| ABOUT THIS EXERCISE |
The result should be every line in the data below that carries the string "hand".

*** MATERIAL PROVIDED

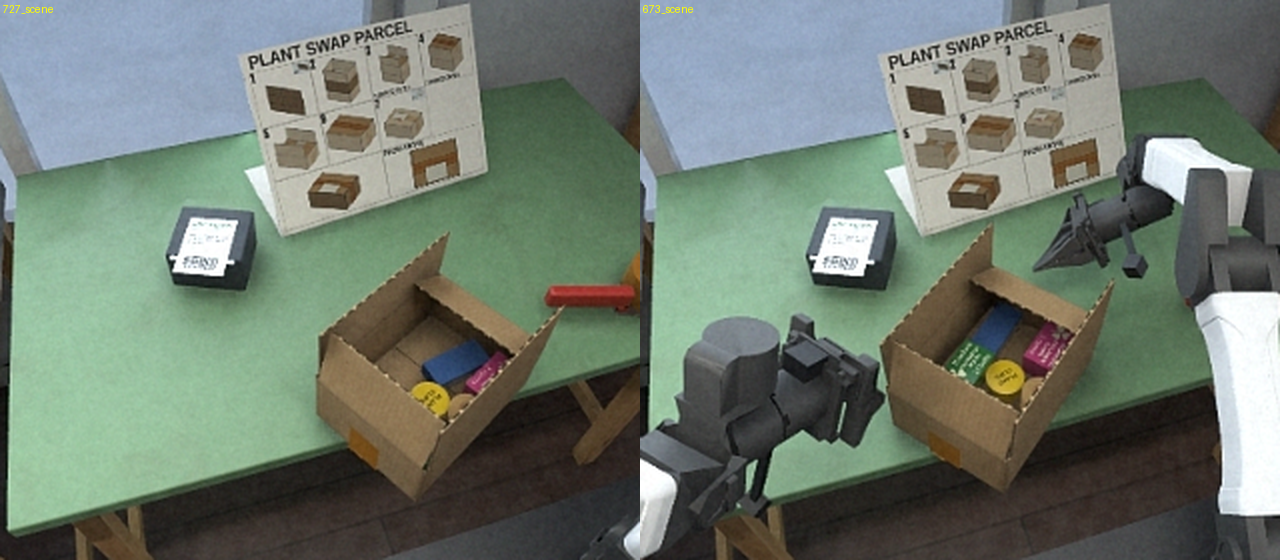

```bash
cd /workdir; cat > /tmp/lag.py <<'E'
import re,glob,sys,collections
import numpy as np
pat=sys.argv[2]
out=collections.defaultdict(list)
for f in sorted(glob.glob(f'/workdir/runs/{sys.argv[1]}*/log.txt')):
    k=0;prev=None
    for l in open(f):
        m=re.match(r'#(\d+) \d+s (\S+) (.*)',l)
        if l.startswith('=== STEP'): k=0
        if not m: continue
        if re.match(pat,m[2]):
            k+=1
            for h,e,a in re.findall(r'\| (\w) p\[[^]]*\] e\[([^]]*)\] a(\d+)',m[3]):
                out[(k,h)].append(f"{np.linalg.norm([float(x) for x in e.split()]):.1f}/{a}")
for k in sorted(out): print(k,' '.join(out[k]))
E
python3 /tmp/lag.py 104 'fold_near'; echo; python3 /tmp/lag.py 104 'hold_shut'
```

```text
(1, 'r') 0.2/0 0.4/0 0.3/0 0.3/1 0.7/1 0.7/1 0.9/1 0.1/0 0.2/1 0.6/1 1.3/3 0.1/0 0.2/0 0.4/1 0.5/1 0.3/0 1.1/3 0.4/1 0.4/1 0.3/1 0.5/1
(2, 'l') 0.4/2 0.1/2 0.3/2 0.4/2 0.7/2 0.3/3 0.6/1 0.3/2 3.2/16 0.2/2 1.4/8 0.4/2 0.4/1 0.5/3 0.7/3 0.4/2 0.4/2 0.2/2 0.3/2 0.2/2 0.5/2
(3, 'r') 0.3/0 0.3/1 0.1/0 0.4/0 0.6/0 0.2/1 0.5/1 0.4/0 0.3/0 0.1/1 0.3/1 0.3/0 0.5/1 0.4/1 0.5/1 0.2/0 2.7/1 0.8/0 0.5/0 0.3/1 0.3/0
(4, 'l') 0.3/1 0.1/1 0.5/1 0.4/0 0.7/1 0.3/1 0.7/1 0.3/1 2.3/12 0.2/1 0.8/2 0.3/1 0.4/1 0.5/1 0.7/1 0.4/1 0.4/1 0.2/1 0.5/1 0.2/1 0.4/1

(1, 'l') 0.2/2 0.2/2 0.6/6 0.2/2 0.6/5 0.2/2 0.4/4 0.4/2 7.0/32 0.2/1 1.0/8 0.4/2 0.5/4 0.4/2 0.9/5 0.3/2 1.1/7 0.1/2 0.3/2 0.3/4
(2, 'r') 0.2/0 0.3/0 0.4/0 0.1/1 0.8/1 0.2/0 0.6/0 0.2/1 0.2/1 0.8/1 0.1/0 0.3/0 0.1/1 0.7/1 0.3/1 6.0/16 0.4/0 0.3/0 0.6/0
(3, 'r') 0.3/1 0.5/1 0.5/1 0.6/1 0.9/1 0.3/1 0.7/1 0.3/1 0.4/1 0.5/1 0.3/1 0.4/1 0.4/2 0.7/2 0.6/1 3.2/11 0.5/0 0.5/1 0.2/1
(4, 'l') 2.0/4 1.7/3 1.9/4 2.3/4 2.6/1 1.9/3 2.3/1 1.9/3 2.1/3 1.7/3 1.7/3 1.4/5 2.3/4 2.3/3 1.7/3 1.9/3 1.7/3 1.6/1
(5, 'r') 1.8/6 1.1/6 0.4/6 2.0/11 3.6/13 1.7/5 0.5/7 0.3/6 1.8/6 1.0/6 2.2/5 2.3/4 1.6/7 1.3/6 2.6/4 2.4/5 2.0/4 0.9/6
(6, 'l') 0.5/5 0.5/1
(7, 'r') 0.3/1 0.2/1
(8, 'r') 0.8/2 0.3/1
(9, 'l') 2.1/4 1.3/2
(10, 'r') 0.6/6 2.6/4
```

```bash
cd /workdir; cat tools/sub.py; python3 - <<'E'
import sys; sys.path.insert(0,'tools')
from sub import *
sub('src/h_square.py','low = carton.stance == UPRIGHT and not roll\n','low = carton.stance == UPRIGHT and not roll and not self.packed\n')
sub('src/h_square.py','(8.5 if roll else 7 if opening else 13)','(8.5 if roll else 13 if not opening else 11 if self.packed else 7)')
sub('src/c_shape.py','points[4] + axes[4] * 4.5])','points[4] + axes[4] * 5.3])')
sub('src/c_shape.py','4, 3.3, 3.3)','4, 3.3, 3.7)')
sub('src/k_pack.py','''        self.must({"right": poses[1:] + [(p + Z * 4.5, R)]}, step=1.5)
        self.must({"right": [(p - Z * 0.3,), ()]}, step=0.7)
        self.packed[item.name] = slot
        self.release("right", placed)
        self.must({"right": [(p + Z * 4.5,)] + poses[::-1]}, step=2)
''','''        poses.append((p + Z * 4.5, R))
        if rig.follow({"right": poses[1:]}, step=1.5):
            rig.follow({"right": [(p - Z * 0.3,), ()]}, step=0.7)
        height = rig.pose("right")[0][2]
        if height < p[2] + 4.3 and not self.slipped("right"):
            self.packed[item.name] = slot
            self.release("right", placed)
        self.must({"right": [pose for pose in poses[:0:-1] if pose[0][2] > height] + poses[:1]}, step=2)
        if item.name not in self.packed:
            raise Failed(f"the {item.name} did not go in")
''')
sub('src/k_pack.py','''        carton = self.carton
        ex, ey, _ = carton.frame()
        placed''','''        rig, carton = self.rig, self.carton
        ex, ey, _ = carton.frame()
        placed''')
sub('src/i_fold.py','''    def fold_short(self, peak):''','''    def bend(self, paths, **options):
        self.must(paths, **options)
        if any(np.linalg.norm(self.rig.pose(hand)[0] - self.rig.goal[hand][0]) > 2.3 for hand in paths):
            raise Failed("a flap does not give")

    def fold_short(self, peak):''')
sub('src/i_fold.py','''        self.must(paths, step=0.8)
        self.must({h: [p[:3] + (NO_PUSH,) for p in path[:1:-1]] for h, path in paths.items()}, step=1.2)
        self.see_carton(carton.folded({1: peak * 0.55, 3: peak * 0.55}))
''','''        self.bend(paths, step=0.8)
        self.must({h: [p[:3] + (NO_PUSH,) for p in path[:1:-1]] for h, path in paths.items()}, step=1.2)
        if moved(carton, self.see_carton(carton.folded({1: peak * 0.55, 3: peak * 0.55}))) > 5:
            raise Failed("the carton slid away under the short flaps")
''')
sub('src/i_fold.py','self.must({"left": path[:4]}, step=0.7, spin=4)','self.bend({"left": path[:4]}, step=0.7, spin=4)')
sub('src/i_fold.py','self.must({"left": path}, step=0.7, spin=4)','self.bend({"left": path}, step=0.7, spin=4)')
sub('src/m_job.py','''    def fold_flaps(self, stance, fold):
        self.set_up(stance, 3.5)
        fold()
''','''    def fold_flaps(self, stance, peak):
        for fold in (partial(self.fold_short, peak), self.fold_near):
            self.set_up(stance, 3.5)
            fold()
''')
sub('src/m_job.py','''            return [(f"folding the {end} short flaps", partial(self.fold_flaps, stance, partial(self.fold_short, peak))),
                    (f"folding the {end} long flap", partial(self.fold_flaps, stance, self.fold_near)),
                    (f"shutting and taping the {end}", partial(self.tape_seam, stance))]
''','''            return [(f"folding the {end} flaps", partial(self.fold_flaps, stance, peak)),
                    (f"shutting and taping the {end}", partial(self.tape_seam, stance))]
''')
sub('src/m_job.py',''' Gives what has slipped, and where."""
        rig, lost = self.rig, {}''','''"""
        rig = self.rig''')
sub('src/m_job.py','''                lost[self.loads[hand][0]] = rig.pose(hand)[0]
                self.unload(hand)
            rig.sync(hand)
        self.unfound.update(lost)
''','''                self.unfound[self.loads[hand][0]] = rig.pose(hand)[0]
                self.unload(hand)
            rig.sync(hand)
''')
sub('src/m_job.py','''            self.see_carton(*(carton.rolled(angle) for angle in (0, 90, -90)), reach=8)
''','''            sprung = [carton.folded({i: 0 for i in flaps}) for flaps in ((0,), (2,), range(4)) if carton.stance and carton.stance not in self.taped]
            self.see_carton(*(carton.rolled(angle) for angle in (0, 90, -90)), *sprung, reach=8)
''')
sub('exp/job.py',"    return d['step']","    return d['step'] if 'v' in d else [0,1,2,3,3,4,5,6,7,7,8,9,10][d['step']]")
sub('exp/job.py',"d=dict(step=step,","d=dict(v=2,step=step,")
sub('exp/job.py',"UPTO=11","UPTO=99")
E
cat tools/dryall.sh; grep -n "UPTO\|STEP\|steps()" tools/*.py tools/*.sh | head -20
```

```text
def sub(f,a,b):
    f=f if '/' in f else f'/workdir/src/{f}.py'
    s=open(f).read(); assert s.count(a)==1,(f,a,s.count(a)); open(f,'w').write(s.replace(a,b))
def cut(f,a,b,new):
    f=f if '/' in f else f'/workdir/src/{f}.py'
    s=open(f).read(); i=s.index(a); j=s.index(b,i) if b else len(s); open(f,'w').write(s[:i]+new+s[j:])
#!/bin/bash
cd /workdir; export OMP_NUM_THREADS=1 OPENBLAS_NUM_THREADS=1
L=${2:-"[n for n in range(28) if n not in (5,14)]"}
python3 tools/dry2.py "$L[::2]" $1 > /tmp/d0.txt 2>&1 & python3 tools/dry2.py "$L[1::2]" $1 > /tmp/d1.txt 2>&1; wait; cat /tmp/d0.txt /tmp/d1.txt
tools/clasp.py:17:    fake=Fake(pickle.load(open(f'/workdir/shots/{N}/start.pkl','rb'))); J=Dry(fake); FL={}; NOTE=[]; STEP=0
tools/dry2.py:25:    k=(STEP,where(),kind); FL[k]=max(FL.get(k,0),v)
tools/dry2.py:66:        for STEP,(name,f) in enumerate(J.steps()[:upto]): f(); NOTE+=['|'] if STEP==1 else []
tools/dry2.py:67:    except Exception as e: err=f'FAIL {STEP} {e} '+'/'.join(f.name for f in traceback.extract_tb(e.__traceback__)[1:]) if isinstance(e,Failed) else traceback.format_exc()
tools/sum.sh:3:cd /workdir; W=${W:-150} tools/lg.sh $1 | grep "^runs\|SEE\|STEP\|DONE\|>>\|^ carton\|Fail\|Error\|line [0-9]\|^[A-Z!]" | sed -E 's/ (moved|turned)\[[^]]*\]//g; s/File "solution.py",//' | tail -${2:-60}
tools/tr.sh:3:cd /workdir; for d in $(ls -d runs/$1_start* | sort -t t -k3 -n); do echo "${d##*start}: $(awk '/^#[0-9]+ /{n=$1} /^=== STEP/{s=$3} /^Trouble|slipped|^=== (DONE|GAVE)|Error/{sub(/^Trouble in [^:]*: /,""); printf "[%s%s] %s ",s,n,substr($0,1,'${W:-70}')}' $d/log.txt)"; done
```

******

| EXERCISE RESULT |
        if any(np.linalg.norm(self.rig.pose(hand)[0] - self.rig.goal[hand][0]) > 2.3 for hand in paths):
sub('src/m_job.py','''                lost[self.loads[hand][0]] = rig.pose(hand)[0]
                self.unload(hand)
            rig.sync(hand)
''','''                self.unfound[self.loads[hand][0]] = rig.pose(hand)[0]
                self.unload(hand)
            rig.sync(hand)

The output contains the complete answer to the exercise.